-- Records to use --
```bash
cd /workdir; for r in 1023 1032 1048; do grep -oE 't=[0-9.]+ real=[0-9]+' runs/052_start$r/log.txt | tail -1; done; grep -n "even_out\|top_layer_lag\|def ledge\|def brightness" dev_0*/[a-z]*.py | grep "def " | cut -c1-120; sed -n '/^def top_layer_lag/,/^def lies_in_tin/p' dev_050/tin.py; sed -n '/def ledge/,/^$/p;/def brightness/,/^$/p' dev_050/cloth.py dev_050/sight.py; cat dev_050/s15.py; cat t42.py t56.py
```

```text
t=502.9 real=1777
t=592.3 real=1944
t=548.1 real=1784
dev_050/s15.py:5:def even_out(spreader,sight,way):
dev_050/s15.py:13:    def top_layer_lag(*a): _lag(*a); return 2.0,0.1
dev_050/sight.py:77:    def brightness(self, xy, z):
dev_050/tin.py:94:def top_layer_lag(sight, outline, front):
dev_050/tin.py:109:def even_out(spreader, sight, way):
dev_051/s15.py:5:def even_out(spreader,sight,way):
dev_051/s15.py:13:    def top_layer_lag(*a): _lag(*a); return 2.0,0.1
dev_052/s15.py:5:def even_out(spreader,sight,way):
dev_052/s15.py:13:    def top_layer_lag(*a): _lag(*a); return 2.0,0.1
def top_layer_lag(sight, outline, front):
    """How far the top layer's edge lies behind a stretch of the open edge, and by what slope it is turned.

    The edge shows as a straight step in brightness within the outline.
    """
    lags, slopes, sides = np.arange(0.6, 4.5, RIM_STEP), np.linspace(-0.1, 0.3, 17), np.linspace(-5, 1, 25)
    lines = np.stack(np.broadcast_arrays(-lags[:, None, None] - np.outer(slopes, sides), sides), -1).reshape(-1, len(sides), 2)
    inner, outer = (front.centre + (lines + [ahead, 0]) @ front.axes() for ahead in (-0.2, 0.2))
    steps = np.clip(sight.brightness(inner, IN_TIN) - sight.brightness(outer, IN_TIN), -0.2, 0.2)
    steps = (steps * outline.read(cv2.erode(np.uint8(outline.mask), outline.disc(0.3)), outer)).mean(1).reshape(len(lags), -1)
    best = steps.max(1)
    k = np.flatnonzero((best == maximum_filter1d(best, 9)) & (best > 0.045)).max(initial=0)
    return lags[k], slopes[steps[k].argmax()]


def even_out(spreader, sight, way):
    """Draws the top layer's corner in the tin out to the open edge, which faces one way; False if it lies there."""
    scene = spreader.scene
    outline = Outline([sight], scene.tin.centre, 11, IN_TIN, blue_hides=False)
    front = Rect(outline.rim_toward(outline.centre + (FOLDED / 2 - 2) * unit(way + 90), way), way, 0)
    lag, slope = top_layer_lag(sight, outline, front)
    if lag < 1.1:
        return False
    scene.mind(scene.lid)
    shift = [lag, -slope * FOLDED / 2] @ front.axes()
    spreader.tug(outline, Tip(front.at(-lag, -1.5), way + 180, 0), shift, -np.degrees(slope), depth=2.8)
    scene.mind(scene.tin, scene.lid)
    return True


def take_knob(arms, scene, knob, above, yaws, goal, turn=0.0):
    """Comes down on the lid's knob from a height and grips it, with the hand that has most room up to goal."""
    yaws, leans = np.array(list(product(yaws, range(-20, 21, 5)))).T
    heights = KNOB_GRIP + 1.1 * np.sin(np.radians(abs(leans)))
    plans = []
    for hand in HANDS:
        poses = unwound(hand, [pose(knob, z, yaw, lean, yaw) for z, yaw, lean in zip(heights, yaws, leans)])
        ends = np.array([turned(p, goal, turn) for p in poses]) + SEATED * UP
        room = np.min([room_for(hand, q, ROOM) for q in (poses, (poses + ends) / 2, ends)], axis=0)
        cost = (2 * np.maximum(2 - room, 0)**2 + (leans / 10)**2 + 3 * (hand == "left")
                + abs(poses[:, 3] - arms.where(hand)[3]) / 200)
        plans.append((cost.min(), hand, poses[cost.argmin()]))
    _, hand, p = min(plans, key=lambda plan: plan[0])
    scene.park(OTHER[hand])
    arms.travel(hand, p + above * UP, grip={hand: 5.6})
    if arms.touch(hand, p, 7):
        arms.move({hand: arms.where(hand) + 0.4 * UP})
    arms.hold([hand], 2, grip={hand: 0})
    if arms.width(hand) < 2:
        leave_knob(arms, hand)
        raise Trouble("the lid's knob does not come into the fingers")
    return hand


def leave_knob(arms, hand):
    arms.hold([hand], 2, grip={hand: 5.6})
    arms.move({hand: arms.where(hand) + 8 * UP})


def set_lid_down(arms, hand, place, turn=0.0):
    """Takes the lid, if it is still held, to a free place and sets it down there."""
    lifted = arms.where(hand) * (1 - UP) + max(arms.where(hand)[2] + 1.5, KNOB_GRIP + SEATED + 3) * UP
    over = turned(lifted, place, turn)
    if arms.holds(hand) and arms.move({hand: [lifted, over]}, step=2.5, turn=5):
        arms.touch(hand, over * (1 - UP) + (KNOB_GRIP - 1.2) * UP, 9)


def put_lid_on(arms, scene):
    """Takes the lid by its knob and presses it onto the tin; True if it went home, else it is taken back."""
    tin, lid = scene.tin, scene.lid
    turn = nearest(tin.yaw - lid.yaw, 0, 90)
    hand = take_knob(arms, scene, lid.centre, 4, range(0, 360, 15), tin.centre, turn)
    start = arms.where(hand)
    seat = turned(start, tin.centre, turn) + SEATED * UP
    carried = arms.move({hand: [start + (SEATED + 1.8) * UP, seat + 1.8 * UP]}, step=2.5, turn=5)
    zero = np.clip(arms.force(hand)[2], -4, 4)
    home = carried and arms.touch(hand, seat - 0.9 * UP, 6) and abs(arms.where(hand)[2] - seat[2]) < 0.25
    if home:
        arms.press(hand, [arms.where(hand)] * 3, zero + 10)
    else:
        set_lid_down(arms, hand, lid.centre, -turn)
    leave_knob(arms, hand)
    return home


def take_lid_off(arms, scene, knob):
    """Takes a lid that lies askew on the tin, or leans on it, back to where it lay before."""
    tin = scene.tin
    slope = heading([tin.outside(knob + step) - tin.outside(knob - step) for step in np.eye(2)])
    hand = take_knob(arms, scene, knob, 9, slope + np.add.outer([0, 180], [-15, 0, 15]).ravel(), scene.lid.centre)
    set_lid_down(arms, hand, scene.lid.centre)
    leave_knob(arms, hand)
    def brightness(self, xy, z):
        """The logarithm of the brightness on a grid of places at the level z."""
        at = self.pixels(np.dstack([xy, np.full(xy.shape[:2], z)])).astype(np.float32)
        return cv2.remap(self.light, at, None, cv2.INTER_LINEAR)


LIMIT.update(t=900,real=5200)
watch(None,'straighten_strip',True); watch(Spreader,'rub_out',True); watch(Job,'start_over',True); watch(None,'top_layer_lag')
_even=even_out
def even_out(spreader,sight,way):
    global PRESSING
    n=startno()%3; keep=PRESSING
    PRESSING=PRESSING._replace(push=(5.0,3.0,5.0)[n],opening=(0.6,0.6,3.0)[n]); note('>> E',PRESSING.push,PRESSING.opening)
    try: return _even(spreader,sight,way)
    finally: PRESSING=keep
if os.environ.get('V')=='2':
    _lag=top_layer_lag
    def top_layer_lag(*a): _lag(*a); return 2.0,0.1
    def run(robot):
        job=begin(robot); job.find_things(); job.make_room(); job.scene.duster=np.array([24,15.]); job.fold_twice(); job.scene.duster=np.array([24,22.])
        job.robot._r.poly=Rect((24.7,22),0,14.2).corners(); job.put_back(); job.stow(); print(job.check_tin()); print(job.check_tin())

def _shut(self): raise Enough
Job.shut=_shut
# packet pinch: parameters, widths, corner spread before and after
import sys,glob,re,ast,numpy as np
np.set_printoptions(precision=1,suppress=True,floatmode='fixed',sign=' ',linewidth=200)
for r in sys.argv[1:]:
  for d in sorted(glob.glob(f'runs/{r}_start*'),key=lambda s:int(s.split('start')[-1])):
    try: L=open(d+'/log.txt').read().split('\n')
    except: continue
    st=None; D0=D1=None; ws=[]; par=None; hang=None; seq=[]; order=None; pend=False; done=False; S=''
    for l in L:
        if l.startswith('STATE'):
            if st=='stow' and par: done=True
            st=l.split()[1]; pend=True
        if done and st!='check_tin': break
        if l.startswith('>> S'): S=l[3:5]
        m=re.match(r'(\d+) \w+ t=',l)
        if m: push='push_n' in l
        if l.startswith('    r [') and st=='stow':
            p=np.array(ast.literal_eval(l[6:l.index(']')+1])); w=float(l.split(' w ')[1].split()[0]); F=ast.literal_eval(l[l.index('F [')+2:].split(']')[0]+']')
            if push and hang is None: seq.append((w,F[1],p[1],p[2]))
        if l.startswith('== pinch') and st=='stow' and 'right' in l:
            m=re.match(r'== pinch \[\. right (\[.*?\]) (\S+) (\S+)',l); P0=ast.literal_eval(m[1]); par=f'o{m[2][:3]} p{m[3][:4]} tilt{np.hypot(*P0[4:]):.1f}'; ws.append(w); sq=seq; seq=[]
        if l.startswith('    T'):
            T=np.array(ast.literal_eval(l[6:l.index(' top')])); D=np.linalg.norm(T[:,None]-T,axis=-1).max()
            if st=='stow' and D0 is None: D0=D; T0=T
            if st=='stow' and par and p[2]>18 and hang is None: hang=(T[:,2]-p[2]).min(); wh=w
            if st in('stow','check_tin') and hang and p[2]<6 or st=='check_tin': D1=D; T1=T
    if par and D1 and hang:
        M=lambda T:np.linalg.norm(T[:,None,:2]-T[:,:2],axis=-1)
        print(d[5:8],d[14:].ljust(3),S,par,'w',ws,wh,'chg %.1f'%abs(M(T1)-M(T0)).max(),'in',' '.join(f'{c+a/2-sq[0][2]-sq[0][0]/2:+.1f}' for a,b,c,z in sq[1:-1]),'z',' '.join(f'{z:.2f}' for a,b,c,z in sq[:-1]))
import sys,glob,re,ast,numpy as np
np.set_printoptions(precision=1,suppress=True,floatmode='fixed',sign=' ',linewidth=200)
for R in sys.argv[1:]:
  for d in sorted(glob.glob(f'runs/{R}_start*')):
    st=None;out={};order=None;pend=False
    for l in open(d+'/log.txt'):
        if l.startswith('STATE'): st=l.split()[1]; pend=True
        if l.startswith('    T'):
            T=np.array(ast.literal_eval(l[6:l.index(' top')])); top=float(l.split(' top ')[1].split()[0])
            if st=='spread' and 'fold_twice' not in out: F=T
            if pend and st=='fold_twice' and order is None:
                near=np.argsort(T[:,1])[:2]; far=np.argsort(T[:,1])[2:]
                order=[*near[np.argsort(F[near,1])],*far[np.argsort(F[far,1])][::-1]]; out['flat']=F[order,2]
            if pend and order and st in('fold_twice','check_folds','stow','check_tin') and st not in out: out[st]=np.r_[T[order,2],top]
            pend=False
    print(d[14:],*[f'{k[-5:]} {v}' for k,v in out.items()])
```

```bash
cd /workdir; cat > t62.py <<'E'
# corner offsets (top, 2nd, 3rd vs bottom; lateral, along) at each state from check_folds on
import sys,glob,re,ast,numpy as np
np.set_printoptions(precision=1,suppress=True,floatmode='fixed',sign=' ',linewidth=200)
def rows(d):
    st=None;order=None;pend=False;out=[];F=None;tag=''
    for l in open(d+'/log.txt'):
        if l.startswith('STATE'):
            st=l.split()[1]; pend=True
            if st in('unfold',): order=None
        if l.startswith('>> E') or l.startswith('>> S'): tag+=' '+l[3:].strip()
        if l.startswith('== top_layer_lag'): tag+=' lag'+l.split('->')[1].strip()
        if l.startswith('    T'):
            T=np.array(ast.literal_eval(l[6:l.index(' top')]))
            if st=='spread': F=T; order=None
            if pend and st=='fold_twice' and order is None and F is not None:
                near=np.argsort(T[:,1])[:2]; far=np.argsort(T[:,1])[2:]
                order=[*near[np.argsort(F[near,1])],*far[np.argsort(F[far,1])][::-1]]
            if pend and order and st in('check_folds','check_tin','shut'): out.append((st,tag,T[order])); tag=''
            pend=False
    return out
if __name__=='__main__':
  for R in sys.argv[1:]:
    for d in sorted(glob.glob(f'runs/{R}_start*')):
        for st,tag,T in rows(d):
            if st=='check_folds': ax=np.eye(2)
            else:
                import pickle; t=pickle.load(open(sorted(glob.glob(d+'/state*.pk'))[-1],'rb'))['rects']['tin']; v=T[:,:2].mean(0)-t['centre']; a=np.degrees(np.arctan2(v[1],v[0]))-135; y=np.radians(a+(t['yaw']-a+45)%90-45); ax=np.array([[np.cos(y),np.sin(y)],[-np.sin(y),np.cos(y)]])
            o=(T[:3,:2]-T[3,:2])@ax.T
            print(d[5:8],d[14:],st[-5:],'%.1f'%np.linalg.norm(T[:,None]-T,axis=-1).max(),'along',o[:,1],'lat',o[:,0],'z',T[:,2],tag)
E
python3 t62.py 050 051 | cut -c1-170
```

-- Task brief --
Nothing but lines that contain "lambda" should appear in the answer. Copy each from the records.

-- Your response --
    _, hand, p = min(plans, key=lambda plan: plan[0])
  for d in sorted(glob.glob(f'runs/{r}_start*'),key=lambda s:int(s.split('start')[-1])):
        M=lambda T:np.linalg.norm(T[:,None,:2]-T[:,:2],axis=-1)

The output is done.